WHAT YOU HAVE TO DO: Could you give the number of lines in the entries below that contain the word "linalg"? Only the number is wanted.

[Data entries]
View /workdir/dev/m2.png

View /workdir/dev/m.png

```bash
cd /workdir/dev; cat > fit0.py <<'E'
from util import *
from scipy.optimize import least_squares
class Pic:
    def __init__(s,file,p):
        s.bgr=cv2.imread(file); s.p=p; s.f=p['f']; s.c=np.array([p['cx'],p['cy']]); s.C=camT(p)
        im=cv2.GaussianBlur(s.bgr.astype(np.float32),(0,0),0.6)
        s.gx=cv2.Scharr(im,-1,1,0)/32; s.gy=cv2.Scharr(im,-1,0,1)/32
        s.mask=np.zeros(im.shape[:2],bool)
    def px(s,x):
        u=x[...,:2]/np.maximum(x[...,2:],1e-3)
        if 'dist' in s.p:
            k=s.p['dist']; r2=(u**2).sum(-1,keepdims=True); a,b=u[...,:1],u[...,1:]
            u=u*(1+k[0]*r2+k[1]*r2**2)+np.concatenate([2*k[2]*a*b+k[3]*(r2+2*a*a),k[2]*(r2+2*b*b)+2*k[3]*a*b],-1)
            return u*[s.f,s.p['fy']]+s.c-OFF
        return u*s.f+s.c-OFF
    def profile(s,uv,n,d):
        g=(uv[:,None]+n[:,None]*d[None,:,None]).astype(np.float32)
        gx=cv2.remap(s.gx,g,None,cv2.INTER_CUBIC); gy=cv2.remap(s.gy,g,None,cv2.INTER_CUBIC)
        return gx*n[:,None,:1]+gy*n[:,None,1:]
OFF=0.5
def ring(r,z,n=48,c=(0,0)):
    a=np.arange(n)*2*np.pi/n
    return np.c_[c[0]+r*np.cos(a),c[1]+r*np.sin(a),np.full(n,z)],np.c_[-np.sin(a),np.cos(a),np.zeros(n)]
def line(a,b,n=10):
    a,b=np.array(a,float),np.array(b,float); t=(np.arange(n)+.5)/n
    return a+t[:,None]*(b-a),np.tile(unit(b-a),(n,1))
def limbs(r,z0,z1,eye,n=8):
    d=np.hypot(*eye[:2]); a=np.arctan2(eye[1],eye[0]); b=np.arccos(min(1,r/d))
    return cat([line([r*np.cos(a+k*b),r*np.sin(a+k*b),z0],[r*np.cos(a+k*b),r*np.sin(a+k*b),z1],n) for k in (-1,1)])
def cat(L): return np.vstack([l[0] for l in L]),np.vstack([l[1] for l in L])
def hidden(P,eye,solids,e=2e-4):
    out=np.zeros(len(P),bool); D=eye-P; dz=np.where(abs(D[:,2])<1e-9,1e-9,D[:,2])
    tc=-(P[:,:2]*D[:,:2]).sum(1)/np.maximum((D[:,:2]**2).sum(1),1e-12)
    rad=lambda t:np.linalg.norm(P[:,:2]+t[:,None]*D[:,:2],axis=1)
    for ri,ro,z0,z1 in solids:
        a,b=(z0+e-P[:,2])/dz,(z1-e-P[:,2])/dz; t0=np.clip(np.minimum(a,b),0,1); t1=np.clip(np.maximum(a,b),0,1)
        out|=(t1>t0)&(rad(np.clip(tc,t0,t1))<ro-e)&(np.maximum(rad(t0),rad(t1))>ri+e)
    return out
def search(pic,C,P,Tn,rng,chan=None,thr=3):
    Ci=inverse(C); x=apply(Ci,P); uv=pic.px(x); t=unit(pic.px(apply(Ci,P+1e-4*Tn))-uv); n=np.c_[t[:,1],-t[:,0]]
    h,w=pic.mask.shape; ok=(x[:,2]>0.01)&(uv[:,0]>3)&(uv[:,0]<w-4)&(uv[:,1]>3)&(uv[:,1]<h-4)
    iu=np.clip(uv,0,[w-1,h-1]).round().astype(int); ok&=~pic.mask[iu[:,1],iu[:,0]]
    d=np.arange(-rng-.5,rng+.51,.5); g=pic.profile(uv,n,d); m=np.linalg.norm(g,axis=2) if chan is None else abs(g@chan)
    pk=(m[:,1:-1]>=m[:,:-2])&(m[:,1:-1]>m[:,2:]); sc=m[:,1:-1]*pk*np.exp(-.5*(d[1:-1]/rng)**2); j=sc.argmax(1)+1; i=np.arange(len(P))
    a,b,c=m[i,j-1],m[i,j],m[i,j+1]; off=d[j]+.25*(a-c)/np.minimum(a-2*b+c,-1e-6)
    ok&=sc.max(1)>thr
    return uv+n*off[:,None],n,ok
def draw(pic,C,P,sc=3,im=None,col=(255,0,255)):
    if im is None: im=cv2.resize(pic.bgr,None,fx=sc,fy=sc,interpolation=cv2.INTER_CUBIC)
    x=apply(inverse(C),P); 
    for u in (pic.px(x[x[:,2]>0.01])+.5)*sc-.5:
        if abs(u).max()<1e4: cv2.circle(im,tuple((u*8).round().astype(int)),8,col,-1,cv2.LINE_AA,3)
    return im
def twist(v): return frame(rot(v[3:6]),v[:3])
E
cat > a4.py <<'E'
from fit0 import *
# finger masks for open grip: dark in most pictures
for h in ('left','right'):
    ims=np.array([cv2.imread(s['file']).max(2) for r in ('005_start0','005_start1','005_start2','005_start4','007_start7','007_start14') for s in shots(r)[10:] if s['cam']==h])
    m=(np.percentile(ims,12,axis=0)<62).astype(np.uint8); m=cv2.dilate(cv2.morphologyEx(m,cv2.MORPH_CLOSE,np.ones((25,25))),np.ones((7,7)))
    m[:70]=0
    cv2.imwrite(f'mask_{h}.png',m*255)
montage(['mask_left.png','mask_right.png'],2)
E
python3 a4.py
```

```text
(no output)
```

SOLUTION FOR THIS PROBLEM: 2